Zephaniah 1: De-Creation – Part I

Palm Sunday, April 9, 2017

For a week, we have traveled the road to Emmaus, Jesus at our side as we look for joy. Like the disciples, we may be immersed in our sorrow, and we may not know that joy walks with us. Today the prophet Zephaniah tells us that we must de-create before we can renew the image of God we bring to the world. In this holiest of weeks, we pledge to remain faithful to Christ who guides us. We persist in stepping into the world embodying the love the Spirit nurtures in us.

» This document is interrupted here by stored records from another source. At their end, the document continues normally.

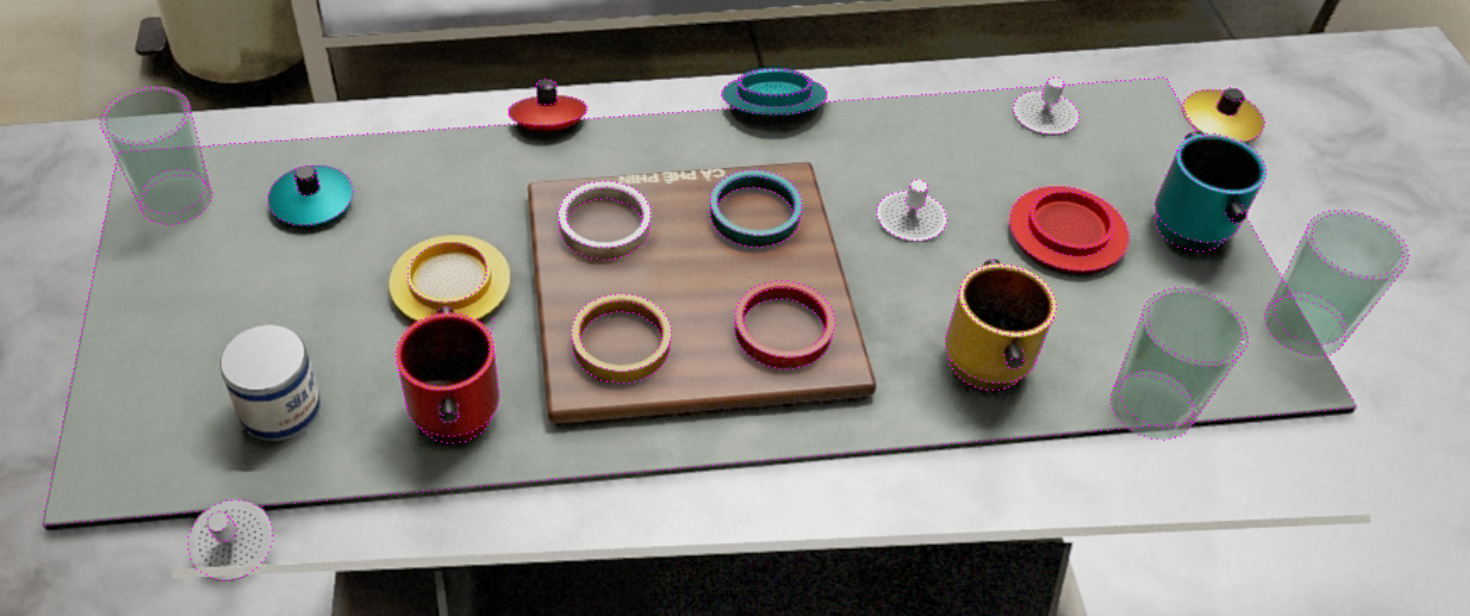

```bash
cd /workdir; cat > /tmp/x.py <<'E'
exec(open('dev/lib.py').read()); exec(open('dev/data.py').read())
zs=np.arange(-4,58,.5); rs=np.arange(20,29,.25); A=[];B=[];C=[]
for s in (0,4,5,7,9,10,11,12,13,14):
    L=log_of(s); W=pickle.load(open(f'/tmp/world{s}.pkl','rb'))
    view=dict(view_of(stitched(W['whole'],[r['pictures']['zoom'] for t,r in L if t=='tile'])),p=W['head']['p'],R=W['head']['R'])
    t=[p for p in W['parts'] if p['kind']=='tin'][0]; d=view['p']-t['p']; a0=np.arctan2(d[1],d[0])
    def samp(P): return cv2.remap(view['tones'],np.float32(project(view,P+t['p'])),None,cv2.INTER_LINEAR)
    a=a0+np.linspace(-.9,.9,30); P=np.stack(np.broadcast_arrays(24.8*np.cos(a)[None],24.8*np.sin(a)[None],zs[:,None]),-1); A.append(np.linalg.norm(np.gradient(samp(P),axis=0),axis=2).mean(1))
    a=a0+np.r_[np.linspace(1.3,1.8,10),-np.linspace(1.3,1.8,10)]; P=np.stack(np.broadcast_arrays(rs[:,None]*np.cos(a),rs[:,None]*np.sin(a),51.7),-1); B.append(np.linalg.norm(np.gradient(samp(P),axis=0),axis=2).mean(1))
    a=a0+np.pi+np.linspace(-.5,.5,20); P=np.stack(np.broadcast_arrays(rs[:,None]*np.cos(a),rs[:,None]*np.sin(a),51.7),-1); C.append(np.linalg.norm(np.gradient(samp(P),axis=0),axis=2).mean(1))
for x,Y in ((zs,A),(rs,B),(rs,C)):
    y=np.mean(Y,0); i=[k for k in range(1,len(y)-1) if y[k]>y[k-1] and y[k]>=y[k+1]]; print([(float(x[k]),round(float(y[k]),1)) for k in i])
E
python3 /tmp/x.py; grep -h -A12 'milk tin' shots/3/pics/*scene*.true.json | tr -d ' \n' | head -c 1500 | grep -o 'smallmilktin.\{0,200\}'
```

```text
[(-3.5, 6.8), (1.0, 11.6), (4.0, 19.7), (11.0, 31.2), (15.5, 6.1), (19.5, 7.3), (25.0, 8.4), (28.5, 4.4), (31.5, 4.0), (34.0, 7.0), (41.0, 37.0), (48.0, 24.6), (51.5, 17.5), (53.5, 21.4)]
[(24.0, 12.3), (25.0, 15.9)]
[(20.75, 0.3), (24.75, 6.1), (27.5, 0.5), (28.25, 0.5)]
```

And we promise to remain in Christ as the hope-filled remnant of God.

At that time I will explore Jerusalem with lamps . . .

The prophet Zephaniah lived in a time when many Jews had returned to polytheism.  Here we have a description of how Yahweh will undo his beautiful creation which has been profaned.  He will even take a lamp and search the nooks and crannies of Jerusalem’s streets in order to find the last of the unfaithful.  Thank goodness we hear at the end of this prophecy that a remnant of the faithful will remain, but in this first chapter, there is nothing happy to hear.

How painful it must be for God to watch as we de-construct what is given to us in love.  Not only do we abuse the wondrous gift of Nature and Mother Earth, but we abuse one another and ourselves as well.  What do we do when we discover that we are in relationships that pollute our thinking and our hearts?

At that time I will explore Jerusalem with lamps . . .

First, we turn to the one who created us and who knows us so well.  We turn and return to God.  Then, we pray and we act.  We pray for the personal strength to see us through the trials that lie in our path.  We pray for those who wreck damage on themselves and others.  We ask for forgiveness, both personal and communal.  We practice justice and compassion as best we can, wherever we can. And we ask for the gift of forgiveness and healing for the world.

On this Palm Sunday, let us follow the steps of the Master Teacher; and let us be Remnant for God.

Adapted from a Favorite written on Palm Sunday, March 16, 2008.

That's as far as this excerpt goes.